A woman places a candle on photos of the missing students during a protest against the disappearance of 43 students from the Isidro Burgos rural teachers college, in Mexico City, Wednesday, Oct. 22, 2014. Tens of thousands marched in Mexico City's main avenue demanding the return of the missing students. The Mexican government says it still does not know what happened to the young people after they were rounded up by local police in Iguala, a town in southern Mexico, and allegedly handed over to gunmen from a drug cartel Sept. 26, even though authorities have arrested 50 people allegedly involved. They include police officers and alleged members of the Guerreros Unidos cartel. (AP Photo/Eduardo Verdugo)
Ex-mayor linked to missing students
02:23 - Source: CNN

Story highlights

The Guerrero state legislature must now find a replacement

Forty-three students intending to protest in Iguala vanished September 26

Police say ex-mayor and his wife are responsible for the disappearance

Activist priest says the students were shot, bodies burned

CNN  — 

The legislature of Mexico’s Guerrero state must now find a replacement after the governor effectively stepped down, yielding to a growing political crisis over a mass kidnapping.

After weeks of calls for his resignation, Gov. Angel Aguirre on Thursday asked for a leave of absence to put the focus back on solving the case of the missing students.

By law, governors in Mexico cannot resign, so asking for a leave of absence can be a euphemism for stepping down in a crisis situation.

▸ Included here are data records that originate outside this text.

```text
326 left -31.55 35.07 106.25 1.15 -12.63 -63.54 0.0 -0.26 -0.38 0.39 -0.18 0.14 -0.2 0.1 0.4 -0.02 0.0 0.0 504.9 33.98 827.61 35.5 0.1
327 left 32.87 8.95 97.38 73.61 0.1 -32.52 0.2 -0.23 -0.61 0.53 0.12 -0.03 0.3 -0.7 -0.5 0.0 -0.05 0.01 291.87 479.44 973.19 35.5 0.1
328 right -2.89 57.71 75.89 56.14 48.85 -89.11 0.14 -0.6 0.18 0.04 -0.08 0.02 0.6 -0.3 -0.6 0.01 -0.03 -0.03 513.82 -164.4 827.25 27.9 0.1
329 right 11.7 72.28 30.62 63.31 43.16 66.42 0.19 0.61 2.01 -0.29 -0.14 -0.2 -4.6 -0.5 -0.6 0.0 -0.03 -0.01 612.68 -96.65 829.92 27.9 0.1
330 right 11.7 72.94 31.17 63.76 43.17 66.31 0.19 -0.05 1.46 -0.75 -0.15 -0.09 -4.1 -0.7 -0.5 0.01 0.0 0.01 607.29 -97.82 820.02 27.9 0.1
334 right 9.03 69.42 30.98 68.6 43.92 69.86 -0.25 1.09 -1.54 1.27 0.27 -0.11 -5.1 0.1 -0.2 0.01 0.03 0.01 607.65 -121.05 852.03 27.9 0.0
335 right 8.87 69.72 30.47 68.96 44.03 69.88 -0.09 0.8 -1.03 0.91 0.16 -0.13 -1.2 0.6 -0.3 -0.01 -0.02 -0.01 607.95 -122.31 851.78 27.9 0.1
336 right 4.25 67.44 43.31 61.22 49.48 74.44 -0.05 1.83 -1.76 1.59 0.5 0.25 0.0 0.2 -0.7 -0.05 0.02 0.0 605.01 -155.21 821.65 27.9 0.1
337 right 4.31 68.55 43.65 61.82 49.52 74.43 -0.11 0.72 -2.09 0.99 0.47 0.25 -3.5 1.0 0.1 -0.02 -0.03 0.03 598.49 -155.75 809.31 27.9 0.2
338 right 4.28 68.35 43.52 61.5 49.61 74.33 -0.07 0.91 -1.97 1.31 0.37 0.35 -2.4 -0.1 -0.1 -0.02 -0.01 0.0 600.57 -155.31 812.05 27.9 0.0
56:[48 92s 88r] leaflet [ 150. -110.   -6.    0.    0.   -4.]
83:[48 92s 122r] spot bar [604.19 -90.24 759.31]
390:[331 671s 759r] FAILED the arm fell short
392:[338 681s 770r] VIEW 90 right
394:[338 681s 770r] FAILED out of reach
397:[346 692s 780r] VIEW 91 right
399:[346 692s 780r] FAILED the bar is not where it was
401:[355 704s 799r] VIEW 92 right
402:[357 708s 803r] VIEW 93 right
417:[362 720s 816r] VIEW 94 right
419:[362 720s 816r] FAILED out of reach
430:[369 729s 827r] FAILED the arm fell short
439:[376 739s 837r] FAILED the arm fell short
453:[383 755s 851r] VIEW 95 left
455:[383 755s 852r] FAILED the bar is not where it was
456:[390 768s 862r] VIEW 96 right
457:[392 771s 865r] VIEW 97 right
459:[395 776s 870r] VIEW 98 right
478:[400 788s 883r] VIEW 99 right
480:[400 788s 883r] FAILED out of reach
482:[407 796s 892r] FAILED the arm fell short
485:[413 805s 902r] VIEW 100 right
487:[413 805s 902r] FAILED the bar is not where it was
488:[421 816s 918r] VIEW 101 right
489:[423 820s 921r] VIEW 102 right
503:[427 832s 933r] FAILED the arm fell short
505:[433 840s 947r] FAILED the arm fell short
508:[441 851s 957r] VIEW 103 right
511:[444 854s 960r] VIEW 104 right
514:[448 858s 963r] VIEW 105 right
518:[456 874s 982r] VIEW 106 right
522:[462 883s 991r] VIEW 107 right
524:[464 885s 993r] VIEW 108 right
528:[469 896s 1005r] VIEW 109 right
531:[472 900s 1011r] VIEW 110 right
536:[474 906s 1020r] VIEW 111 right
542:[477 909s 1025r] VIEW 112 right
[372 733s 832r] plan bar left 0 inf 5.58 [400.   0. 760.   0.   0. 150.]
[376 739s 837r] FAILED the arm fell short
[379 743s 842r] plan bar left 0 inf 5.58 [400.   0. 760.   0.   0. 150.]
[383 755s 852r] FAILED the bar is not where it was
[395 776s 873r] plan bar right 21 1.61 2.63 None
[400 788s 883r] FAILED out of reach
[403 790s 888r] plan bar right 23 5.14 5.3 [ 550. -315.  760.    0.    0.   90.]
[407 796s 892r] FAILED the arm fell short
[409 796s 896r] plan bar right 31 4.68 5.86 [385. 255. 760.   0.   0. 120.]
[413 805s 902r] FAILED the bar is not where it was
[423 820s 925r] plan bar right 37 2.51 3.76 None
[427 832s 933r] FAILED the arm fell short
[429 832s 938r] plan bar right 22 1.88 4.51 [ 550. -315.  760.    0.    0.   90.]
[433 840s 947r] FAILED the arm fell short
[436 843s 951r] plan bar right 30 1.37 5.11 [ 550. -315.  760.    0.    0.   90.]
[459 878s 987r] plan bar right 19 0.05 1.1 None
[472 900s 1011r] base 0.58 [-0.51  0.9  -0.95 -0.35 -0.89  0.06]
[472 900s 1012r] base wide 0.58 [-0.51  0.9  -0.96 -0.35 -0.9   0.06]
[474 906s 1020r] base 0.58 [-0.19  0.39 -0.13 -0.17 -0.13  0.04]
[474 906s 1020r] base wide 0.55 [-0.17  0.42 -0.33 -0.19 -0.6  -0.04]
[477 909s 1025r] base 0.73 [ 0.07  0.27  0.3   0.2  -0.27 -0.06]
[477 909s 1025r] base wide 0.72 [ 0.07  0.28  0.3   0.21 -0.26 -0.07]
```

The state legislature must name a new governor to finish Aguirre’s term, which ends next year.

His critics said Aguirre didn’t act quickly enough in the days after 43 students went missing last month or take measures to minimize the impact of the crisis.

The governor did not agree with that assessment.

“From the very first hours” of the disappearance, the governor said, “the state government took immediate measures to detain police officers who were directly involved and other individuals who were identified as participants in these criminal acts with the purpose of locating the missing students and pay the necessary attention to the victims.”

Mexico’s attorney general this week issued arrest warrants for the former mayor of Iguala, the city where the students were kidnapped; that official’s wife; and the city’s former public safety director. Attorney General Jesus Murillo Karam called the three the “probable masterminds” of the September 26 events in Iguala.

That day, students from a teachers college in nearby Ayotzinapa were on their way to stage a protest in Iguala. When former Mayor Jose Luis Abarca and his wife learned the protest would disrupt an event led by the latter, they gave orders to Public Safety Director Felipe Flores Velasquez to send police forces to prevent the students from protesting.

“The order to confront those people came from the police department’s command center, straight from A-5, code name used to identify the Iguala mayor,” Murillo said. The attorney general said his office learned the information from interrogations of police officers and gang members detained in the last month and allegedly involved in the incident.

Police blocked the highway leading into the city and shot at the students as they arrived in buses and a van. One student was killed.

Footage from the scene showed a white van left in the middle of the road with its windows blown out and the doors wide open.

Officers took the students away, Murillo said, then handed them to a local criminal gang known as Guerreros Unidos (United Warriors), which not only had infiltrated the police department but was also complicit with Abarca, his wife and the public safety director. All three disappeared the day after the clashes between police and the students.

Members of the Mexican federal police and army have taken over the Iguala Police Department and assumed all security responsibilities.

The students remain missing, and 53 people, including 36 officers and 17 suspected gang members, have been detained.

The recent discovery of 28 bodies in mass graves in Guerrero turned out not to be connected to the missing students.

A Roman Catholic priest and well-known activist who works with migrants and trafficking victims revealed details this week about the kidnappings, saying the students were forced to walk to a remote location and then shot.

“Some who were wounded but still alive, with others who were already dead … were put on top of firewood and set on fire with diesel,” the Rev. Alejandro Solalinde said. He said he has given his information to prosecutors.

The case has become a political crisis, with opposition lawmakers asking President Enrique Peña Nieto to dissolve the entire Guerrero state government and take charge. Peña Nieto has said his government will not spare any efforts until the students are found and justice is done.

“Violence, whatever its origin, goes against what we are as a country. Violence will never be a solution or pave the way toward a better future,” the President said.

Mexican authorities are offering a reward of nearly $5 million for information leading to the students and solving the case.